Karen is an amazing director to work for. She is constantly surprising me with her various exploits in theatre as well as the television world. She is on a first name basis with James Burrows and has thus guest directed several episodes of Will & Grace. She has worked on several new pilots including one with Nathan Fillion, who played the evil priest, Caleb, in the seventh season of Buffy as well as our favorite captain of a Firefly-class starship in the show of the same name. Last time I saw Karen she pulled out her phone to show me a picture of she and Nathan hugging on the set of that particular show-looking like they were ol’ buds. Taproot Theatre itself also has another association with Buffy in that Dean Batali, a story editor and writer on the first couple seasons of Buffy worked quite a while at Taproot before-from what I can tell-leaving for the default, “creative differences.” I’m still investigating that one.
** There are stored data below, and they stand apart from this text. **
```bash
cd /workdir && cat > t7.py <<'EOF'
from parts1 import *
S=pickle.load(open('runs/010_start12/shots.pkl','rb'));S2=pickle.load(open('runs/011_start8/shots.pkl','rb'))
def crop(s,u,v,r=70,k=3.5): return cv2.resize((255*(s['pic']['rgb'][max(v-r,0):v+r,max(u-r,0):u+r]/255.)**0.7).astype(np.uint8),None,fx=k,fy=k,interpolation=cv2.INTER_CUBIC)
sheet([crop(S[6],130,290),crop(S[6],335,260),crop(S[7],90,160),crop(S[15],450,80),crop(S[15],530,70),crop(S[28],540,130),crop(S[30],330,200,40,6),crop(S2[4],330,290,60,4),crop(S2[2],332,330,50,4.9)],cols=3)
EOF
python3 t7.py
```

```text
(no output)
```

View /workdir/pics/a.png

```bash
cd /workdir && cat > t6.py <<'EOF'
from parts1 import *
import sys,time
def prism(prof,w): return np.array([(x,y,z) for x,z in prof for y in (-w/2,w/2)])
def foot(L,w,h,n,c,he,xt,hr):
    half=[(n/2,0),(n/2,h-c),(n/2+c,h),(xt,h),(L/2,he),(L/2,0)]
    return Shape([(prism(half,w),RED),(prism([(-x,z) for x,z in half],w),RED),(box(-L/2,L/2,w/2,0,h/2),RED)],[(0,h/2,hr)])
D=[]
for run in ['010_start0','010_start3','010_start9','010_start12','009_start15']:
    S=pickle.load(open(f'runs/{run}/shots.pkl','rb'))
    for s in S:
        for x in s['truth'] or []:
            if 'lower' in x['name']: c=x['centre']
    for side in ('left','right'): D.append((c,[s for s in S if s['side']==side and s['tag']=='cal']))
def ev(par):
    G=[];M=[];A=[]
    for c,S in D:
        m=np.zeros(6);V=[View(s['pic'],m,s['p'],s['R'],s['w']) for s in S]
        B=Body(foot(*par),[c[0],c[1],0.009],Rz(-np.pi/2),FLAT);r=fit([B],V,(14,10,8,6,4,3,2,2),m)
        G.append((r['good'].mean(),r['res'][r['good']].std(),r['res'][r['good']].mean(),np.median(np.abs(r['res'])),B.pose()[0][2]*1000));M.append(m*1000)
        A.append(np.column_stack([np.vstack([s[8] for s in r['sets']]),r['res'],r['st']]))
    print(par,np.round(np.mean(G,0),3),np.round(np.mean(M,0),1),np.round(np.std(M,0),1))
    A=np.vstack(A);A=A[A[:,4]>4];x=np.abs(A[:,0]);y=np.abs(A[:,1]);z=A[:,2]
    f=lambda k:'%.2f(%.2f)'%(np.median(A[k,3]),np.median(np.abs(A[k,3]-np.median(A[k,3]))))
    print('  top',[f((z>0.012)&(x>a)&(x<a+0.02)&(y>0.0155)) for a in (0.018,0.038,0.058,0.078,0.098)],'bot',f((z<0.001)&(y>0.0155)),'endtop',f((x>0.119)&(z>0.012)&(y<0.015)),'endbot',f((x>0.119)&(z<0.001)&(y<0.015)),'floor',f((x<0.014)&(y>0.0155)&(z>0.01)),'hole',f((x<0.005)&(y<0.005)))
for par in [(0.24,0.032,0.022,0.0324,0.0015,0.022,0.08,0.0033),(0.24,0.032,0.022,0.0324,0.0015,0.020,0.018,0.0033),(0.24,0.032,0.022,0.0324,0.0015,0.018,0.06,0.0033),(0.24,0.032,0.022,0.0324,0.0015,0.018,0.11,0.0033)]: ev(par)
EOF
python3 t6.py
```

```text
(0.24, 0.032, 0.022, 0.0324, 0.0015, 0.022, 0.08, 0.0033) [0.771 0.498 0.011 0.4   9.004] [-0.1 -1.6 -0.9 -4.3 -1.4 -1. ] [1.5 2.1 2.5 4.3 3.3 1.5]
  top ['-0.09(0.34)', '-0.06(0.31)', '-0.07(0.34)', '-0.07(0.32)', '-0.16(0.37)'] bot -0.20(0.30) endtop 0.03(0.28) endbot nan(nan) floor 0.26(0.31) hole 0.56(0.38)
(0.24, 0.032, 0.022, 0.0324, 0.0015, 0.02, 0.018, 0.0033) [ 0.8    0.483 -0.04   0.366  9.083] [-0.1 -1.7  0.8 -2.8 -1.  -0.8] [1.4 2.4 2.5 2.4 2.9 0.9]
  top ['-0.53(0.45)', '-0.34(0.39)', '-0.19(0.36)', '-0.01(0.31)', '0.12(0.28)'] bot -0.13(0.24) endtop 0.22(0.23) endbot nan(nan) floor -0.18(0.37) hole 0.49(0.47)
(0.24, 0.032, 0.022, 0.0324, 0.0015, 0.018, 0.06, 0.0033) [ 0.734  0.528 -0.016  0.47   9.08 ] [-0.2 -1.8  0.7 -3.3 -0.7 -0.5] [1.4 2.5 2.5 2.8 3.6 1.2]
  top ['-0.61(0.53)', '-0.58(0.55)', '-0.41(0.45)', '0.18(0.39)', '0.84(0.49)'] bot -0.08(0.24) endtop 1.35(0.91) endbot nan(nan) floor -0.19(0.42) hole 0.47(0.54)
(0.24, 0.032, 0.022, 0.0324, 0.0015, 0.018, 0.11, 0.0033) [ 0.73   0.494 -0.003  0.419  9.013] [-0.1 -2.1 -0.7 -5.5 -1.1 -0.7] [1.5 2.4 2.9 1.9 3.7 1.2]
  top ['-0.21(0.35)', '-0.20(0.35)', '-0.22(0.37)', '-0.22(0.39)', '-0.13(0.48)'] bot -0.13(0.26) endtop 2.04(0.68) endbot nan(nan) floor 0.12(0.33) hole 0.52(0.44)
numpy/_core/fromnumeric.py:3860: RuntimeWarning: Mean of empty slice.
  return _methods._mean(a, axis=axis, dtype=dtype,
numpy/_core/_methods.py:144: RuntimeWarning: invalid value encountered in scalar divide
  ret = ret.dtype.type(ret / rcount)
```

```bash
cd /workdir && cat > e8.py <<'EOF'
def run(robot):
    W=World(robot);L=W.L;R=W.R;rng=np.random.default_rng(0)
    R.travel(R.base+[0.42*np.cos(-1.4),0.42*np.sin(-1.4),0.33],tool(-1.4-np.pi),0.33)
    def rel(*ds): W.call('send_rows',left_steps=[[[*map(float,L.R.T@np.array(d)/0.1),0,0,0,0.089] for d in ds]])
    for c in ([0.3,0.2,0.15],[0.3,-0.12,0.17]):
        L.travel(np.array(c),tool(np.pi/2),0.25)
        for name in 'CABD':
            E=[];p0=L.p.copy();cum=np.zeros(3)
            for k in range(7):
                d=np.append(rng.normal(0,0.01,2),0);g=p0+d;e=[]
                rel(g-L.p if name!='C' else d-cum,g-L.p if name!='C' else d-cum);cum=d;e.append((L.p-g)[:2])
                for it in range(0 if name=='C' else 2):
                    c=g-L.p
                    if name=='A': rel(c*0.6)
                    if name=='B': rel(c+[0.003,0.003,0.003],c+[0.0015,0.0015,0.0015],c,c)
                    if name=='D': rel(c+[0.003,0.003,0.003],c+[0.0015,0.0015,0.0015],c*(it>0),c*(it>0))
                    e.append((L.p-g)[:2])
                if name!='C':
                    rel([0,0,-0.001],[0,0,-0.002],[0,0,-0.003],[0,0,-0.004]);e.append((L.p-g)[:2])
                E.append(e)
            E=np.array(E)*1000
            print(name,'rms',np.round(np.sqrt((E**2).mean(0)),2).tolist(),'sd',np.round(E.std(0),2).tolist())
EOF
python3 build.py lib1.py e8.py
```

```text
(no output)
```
I recently submitted the following article to be published as the “Dramaturg Notes” in the Big River program in a few weeks.
Big River: A Boy’s Story
Audiences became introduced to the dynamic duo of Tom Sawyer and Huckleberry Finn with the publication of Mark Twain’s The Adventures of Tom Sawyer in 1876. Huckleberry Finn lived on in its follow-up novel, The Adventures of Huckleberry Finn published nearly a decade later in 1885. The latter story tells of a young boy and his river and the adventures that ensue with their union. While Twain may have set out either to subvert the conventional children’s stories of the time or simply to carry a character through his formative years, Twain’s novels have become essential to modern American literature. His novels have also sparked tremendous controversy within academic and social spheres for Twain’s treatment of race, rebellion and the language of his time especially in the two aforementioned novels about boys in the south. Of Tom Sawyer, Twain is said to have felt strongly that it was “not a boy’s book.” It was a publisher who convinced him “to treat it explicitly as a boy’s story,” and sell it on that basis.
In my research of the books’ contexts and the controversy that often surrounds them, I came to see these statements as demonstrating a very important distinction between the “boy’s book” and a “boy’s story.” Why should we assume that just because a story features a young boy on some “coming of age” journey that it is intended for youth? A similar case arises when the fairy tales of the Brothers Grimm are considered. We are used to these fairy tales being marketed toward a younger audience, developed in children’s picture books and Walt Disney movies. Upon reading the original texts, one is quick to realize how very dark and gruesome these stories are—many which would garner an ‘R’ rating at the cinema.
While neither Mark Twain’s Tom Sawyer nor Huckleberry Finn, which serves as the inspiration for Big River, possess such a degree of grisliness, commentary and public opinion have exposed the harder side of the story including its difficult lessons on moral and social responsibilities.
I know I am not alone in my expression of prudence over the portrait of boyhood and human experience as represented within the pages and in the character of Huckleberry Finn. In the essay, “Mark Twain as Orator,” from a journal published on July 10th 1910, Charles Vale writes:
A caricaturist represented Mark Twain’s fellow-passengers on the “Minneapolis” as all engaged in studying his various works, and assigned Huckleberry Finn to a small boy. That was an egregious mistake. Boys love it, no doubt: but it needs ripe experience to appreciate its irony, its humanity, and the subtler phases of its humor.
Perhaps the only character as well known as Huck is the river itself. The Mississippi River twists and winds its way across the landscape of Huck’s youth as he floats along. At times the river is wild, other times tranquil, but all the while the river is free flowing like the life Huck longs to live.
Huck and the River itself together paint a rich portrait of a lifestyle far removed from many modern readers, but that very pair also serves to take its readers on an enthralling, meaningful journey of growing up, through the grime of human experience, the joys of boyhood and the kind of humor only Mark Twain could bring. “Life teaches its lessons by implication,” Twain said, “not by didactic preaching; and literature is at its best when it is an imitation of life and not an excuse for instruction.”
My hope is that you, the audience—as has been the desire of the cast and crew—may come to understand Big River in a historical context even through such a lively and colorful medium as a musical. Enjoy this show, as we imitate life on our stage.